Relokasi Pedagang Pantai MAF demi Keindahan Ibu Kota Provinsi
Menurut Yulianus Pasang, pemindahan ini didasarkan pada status Kabupaten Nabire yang kini telah resmi menjadi ibu kota Provinsi Papua Tengah.

NABIRE - Sekretaris Daerah (Sekda) Kabupaten Nabire, Yulianus Pasang, S.Pd., M.Pd., menjelaskan alasan penting di balik kebijakan relokasi pedagang kaki lima dari Pantai Nabire (sebelumnya MAF) ke kawasan Taman Gizi.
Menurut Yulianus Pasang, pemindahan ini didasarkan pada status Kabupaten Nabire yang kini telah resmi menjadi ibu kota Provinsi Papua Tengah. Ia menegaskan, sebagai ibu kota provinsi, Kabupaten Nabire dituntut untuk berbenah serta menata tata ruang perkotaan agar terlihat indah dan representatif.
Pemerintah daerah melihat kondisi di Pantai Nabire sudah semakin padat dengan meningkatnya jumlah penduduk serta aktivitas para penjual buah-buahan, bakso dan pedagang lainnya.

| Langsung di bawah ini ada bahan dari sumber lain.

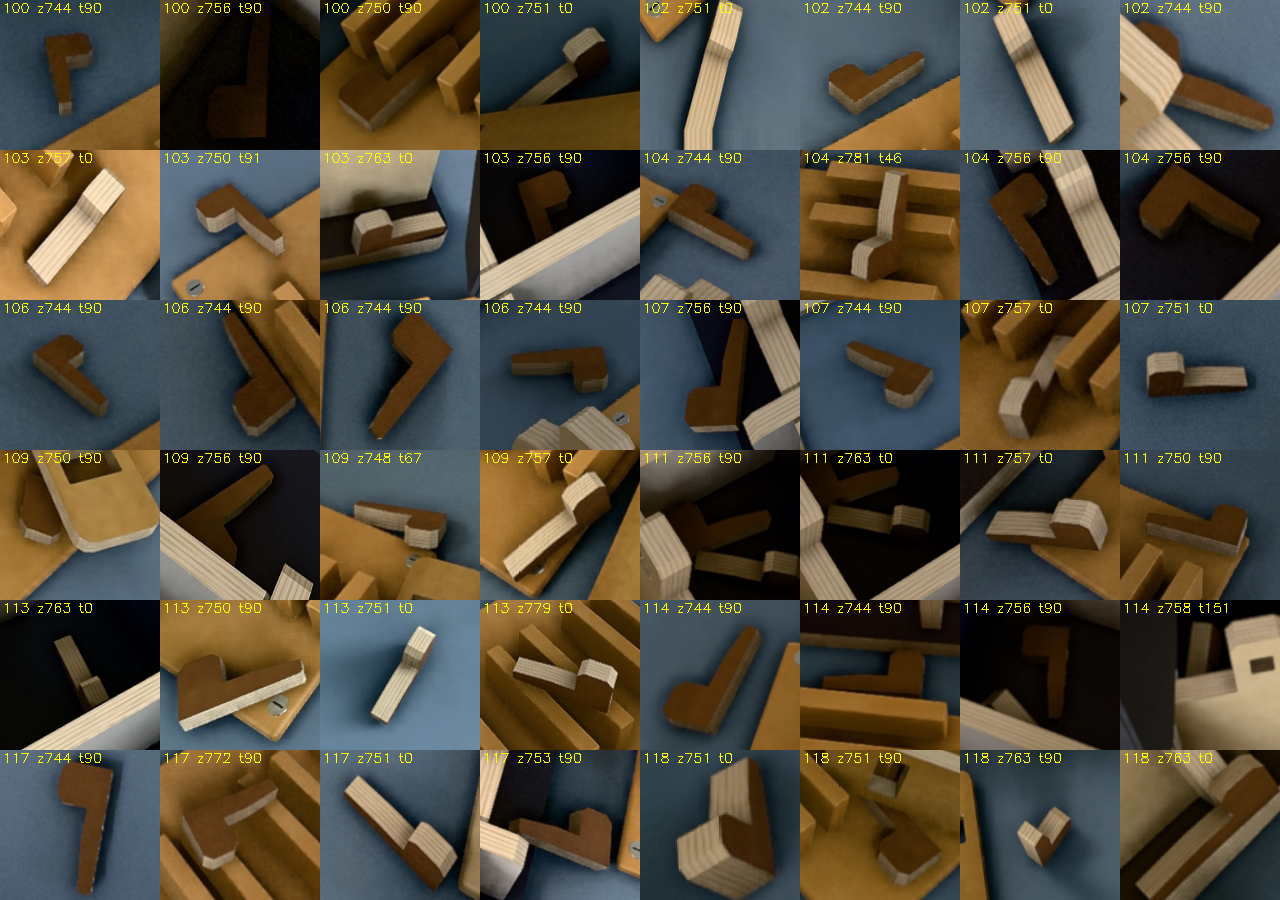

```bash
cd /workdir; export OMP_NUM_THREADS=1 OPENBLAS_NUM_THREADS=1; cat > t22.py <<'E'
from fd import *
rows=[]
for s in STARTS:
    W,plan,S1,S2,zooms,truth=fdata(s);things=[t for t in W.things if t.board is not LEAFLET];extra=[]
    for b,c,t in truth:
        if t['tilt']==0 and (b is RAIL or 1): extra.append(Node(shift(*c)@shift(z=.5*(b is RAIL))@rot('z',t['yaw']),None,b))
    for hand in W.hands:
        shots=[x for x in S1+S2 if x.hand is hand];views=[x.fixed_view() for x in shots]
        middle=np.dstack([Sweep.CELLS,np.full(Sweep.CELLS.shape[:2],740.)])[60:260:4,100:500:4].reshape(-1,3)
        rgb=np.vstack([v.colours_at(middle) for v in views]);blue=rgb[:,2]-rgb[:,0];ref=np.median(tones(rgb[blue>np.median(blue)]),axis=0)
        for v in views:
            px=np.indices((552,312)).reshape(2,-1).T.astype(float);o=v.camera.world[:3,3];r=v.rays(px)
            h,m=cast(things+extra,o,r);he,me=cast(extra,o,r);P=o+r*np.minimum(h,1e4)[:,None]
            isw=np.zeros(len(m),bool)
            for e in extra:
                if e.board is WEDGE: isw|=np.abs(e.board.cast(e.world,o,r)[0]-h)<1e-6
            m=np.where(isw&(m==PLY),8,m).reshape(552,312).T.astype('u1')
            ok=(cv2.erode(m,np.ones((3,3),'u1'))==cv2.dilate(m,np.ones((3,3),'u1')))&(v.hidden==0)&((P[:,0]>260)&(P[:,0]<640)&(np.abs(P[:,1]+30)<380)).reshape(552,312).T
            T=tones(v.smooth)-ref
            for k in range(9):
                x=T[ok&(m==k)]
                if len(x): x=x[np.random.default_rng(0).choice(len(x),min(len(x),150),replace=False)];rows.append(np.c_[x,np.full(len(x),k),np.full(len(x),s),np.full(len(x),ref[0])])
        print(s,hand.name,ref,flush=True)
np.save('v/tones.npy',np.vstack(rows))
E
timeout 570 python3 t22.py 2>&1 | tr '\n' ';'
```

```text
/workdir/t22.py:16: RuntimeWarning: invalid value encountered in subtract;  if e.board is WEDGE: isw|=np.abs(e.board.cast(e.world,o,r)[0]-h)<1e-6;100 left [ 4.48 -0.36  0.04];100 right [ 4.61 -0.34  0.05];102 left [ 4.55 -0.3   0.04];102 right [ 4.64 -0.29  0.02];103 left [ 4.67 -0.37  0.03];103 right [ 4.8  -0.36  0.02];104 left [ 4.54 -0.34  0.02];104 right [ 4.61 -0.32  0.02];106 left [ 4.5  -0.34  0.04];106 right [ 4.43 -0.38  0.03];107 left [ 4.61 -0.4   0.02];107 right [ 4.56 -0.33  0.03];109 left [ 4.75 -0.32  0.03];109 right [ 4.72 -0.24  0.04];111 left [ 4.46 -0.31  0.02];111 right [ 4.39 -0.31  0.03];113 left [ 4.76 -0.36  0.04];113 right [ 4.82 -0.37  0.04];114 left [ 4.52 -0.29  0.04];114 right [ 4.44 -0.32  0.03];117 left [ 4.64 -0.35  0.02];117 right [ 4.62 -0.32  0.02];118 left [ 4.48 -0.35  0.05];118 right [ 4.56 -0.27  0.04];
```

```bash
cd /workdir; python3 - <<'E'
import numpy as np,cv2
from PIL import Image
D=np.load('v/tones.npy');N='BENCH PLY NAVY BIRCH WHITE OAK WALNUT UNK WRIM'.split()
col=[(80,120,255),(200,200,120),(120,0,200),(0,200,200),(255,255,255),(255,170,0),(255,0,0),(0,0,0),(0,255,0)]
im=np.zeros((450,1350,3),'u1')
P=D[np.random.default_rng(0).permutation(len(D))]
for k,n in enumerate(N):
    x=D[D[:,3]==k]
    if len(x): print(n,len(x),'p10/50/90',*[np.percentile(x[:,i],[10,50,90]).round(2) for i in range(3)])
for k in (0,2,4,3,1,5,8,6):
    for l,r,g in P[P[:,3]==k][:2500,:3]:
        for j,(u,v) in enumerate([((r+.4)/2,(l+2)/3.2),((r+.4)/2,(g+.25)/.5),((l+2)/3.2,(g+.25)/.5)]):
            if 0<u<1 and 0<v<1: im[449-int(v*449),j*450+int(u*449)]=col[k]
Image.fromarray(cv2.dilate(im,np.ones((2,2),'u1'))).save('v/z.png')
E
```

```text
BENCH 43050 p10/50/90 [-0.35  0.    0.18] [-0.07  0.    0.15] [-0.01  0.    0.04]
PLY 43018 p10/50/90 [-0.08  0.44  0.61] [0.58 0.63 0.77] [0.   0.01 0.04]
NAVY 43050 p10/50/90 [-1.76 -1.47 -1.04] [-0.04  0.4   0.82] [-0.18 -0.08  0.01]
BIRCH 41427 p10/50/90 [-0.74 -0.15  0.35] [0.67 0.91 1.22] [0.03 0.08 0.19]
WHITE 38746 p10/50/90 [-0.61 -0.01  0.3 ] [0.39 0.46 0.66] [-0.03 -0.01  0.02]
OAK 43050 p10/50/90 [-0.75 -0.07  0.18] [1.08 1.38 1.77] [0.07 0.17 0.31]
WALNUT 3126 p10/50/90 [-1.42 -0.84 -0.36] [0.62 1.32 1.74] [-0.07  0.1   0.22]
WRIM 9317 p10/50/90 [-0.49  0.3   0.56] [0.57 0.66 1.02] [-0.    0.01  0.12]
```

“Karena jumlah penjual semakin banyak dan lokasi Pantai Nabire sudah tidak memungkinkan serta semakin sempit, maka pemerintah mengambil kebijakan penataan kota ini,” ujar Yulianus Pasang saat ditemui di ruang kerjanya, Selasa (15/9/2026).
Sebagai solusi, pemerintah daerah mengarahkan para pedagang untuk pindah ke kawasan Taman Gizi Oyehe yang memiliki lahan lebih luas hingga ke bagian belakang pertokoan.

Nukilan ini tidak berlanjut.